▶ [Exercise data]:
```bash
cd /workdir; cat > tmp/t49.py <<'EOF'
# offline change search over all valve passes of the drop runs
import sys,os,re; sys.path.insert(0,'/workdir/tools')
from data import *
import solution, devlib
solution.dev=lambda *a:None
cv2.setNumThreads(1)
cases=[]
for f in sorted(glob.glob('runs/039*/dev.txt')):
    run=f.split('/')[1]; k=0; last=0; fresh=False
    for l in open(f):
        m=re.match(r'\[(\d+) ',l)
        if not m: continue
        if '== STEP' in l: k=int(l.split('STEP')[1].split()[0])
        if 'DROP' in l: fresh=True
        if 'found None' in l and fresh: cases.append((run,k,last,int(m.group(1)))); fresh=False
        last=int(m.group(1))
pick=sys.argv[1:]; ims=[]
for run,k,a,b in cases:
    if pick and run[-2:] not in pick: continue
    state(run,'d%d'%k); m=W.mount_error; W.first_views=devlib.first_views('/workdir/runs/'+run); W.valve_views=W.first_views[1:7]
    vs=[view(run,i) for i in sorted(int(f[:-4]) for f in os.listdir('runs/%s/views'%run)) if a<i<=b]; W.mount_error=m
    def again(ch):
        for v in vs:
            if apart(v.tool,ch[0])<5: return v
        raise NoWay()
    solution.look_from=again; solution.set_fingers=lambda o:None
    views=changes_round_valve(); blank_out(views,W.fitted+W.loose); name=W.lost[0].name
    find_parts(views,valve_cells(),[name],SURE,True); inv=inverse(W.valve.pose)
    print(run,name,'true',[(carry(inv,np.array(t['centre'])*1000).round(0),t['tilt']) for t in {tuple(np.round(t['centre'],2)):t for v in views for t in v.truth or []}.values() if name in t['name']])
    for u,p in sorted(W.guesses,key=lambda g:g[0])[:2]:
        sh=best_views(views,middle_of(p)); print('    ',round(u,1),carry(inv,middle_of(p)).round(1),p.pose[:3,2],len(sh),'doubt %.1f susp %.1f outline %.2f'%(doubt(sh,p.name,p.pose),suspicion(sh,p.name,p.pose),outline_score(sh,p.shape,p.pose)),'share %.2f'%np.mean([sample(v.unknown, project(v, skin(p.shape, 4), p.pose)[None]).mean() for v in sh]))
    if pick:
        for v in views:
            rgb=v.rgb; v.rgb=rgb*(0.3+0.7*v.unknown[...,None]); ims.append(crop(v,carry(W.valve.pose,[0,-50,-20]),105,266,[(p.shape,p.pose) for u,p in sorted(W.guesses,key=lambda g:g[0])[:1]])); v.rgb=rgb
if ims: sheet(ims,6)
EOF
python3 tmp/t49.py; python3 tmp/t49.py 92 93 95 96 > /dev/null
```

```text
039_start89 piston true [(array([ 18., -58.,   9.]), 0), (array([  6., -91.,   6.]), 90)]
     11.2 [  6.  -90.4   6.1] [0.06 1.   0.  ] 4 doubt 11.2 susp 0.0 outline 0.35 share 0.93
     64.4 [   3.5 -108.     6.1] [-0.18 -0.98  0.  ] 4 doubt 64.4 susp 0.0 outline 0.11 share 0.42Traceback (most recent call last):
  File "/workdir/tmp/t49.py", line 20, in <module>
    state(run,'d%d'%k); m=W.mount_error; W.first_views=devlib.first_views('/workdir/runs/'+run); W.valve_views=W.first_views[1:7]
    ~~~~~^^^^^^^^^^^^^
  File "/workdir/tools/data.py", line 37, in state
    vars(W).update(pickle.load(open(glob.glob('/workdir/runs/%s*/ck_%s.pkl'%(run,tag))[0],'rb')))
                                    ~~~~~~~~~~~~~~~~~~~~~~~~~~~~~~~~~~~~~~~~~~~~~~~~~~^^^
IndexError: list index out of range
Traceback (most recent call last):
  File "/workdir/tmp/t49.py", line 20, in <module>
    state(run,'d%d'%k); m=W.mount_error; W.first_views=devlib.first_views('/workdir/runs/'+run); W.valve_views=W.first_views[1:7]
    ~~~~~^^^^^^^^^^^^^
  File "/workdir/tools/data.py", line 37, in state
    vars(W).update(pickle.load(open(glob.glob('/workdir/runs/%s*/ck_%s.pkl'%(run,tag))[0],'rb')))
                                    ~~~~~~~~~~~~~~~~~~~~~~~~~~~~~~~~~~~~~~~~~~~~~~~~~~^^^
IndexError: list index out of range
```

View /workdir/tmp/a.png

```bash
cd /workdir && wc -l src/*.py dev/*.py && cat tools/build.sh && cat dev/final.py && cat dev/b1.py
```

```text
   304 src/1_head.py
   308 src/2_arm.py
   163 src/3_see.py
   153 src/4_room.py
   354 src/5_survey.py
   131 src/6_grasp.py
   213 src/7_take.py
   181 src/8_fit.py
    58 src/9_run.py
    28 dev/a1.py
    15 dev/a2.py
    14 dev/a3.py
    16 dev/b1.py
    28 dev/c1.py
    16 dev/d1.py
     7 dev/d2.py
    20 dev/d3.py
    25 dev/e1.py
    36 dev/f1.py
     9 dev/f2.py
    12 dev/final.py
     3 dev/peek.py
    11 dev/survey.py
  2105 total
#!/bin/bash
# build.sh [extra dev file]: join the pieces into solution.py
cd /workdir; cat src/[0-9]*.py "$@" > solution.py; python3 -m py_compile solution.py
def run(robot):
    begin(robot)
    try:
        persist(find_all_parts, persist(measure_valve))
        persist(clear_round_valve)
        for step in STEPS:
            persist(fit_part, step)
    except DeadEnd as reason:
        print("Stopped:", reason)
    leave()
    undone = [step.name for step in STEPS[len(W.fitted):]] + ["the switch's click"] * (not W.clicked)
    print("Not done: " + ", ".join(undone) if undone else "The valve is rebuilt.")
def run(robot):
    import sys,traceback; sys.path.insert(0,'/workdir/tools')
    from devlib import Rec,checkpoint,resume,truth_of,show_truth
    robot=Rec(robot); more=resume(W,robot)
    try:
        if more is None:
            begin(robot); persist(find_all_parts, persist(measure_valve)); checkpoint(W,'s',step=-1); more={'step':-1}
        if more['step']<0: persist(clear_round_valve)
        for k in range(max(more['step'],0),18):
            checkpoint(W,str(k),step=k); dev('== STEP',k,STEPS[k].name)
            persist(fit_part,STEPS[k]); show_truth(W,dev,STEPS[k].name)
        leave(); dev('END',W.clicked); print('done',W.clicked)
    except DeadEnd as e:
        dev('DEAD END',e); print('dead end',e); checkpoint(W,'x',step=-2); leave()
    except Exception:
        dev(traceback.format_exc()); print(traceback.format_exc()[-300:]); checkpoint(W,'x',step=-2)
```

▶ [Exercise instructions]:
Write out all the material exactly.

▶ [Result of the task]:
```bash
cd /workdir; cat > tmp/t49.py <<'EOF'
# offline change search over all valve passes of the drop runs
import sys,os,re; sys.path.insert(0,'/workdir/tools')
from data import *
import solution, devlib
solution.dev=lambda *a:None
cv2.setNumThreads(1)
cases=[]
for f in sorted(glob.glob('runs/039*/dev.txt')):
    run=f.split('/')[1]; k=0; last=0; fresh=False
    for l in open(f):
        m=re.match(r'\[(\d+) ',l)
        if not m: continue
        if '== STEP' in l: k=int(l.split('STEP')[1].split()[0])
        if 'DROP' in l: fresh=True
        if 'found None' in l and fresh: cases.append((run,k,last,int(m.group(1)))); fresh=False
        last=int(m.group(1))
pick=sys.argv[1:]; ims=[]
for run,k,a,b in cases:
    if pick and run[-2:] not in pick: continue
    state(run,'d%d'%k); m=W.mount_error; W.first_views=devlib.first_views('/workdir/runs/'+run); W.valve_views=W.first_views[1:7]
    vs=[view(run,i) for i in sorted(int(f[:-4]) for f in os.listdir('runs/%s/views'%run)) if a<i<=b]; W.mount_error=m
    def again(ch):
        for v in vs:
            if apart(v.tool,ch[0])<5: return v
        raise NoWay()
    solution.look_from=again; solution.set_fingers=lambda o:None
    views=changes_round_valve(); blank_out(views,W.fitted+W.loose); name=W.lost[0].name
    find_parts(views,valve_cells(),[name],SURE,True); inv=inverse(W.valve.pose)
    print(run,name,'true',[(carry(inv,np.array(t['centre'])*1000).round(0),t['tilt']) for t in {tuple(np.round(t['centre'],2)):t for v in views for t in v.truth or []}.values() if name in t['name']])
    for u,p in sorted(W.guesses,key=lambda g:g[0])[:2]:
        sh=best_views(views,middle_of(p)); print('    ',round(u,1),carry(inv,middle_of(p)).round(1),p.pose[:3,2],len(sh),'doubt %.1f susp %.1f outline %.2f'%(doubt(sh,p.name,p.pose),suspicion(sh,p.name,p.pose),outline_score(sh,p.shape,p.pose)),'share %.2f'%np.mean([sample(v.unknown, project(v, skin(p.shape, 4), p.pose)[None]).mean() for v in sh]))
    if pick:
        for v in views:
            rgb=v.rgb; v.rgb=rgb*(0.3+0.7*v.unknown[...,None]); ims.append(crop(v,carry(W.valve.pose,[0,-50,-20]),105,266,[(p.shape,p.pose) for u,p in sorted(W.guesses,key=lambda g:g[0])[:1]])); v.rgb=rgb
if ims: sheet(ims,6)
EOF
python3 tmp/t49.py; python3 tmp/t49.py 92 93 95 96 > /dev/null
```

```text
039_start89 piston true [(array([ 18., -58.,   9.]), 0), (array([  6., -91.,   6.]), 90)]
     11.2 [  6.  -90.4   6.1] [0.06 1.   0.  ] 4 doubt 11.2 susp 0.0 outline 0.35 share 0.93
     64.4 [   3.5 -108.     6.1] [-0.18 -0.98  0.  ] 4 doubt 64.4 susp 0.0 outline 0.11 share 0.42Traceback (most recent call last):
  File "/workdir/tmp/t49.py", line 20, in <module>
    state(run,'d%d'%k); m=W.mount_error; W.first_views=devlib.first_views('/workdir/runs/'+run); W.valve_views=W.first_views[1:7]
    ~~~~~^^^^^^^^^^^^^
  File "/workdir/tools/data.py", line 37, in state
    vars(W).update(pickle.load(open(glob.glob('/workdir/runs/%s*/ck_%s.pkl'%(run,tag))[0],'rb')))
                                    ~~~~~~~~~~~~~~~~~~~~~~~~~~~~~~~~~~~~~~~~~~~~~~~~~~^^^
IndexError: list index out of range
Traceback (most recent call last):
  File "/workdir/tmp/t49.py", line 20, in <module>
    state(run,'d%d'%k); m=W.mount_error; W.first_views=devlib.first_views('/workdir/runs/'+run); W.valve_views=W.first_views[1:7]
    ~~~~~^^^^^^^^^^^^^
  File "/workdir/tools/data.py", line 37, in state
    vars(W).update(pickle.load(open(glob.glob('/workdir/runs/%s*/ck_%s.pkl'%(run,tag))[0],'rb')))
                                    ~~~~~~~~~~~~~~~~~~~~~~~~~~~~~~~~~~~~~~~~~~~~~~~~~~^^^
IndexError: list index out of range
```

View /workdir/tmp/a.png

```bash
cd /workdir && wc -l src/*.py dev/*.py && cat tools/build.sh && cat dev/final.py && cat dev/b1.py
```

```text
   304 src/1_head.py
   308 src/2_arm.py
   163 src/3_see.py
   153 src/4_room.py
   354 src/5_survey.py
   131 src/6_grasp.py
   213 src/7_take.py
   181 src/8_fit.py
    58 src/9_run.py
    28 dev/a1.py
    15 dev/a2.py
    14 dev/a3.py
    16 dev/b1.py
    28 dev/c1.py
    16 dev/d1.py
     7 dev/d2.py
    20 dev/d3.py
    25 dev/e1.py
    36 dev/f1.py
     9 dev/f2.py
    12 dev/final.py
     3 dev/peek.py
    11 dev/survey.py
  2105 total
#!/bin/bash
# build.sh [extra dev file]: join the pieces into solution.py
cd /workdir; cat src/[0-9]*.py "$@" > solution.py; python3 -m py_compile solution.py
def run(robot):
    begin(robot)
    try:
        persist(find_all_parts, persist(measure_valve))
        persist(clear_round_valve)
        for step in STEPS:
            persist(fit_part, step)
    except DeadEnd as reason:
        print("Stopped:", reason)
    leave()
    undone = [step.name for step in STEPS[len(W.fitted):]] + ["the switch's click"] * (not W.clicked)
    print("Not done: " + ", ".join(undone) if undone else "The valve is rebuilt.")
def run(robot):
    import sys,traceback; sys.path.insert(0,'/workdir/tools')
    from devlib import Rec,checkpoint,resume,truth_of,show_truth
    robot=Rec(robot); more=resume(W,robot)
    try:
        if more is None:
            begin(robot); persist(find_all_parts, persist(measure_valve)); checkpoint(W,'s',step=-1); more={'step':-1}
        if more['step']<0: persist(clear_round_valve)
        for k in range(max(more['step'],0),18):
            checkpoint(W,str(k),step=k); dev('== STEP',k,STEPS[k].name)
            persist(fit_part,STEPS[k]); show_truth(W,dev,STEPS[k].name)
        leave(); dev('END',W.clicked); print('done',W.clicked)
    except DeadEnd as e:
        dev('DEAD END',e); print('dead end',e); checkpoint(W,'x',step=-2); leave()
    except Exception:
        dev(traceback.format_exc()); print(traceback.format_exc()[-300:]); checkpoint(W,'x',step=-2)
```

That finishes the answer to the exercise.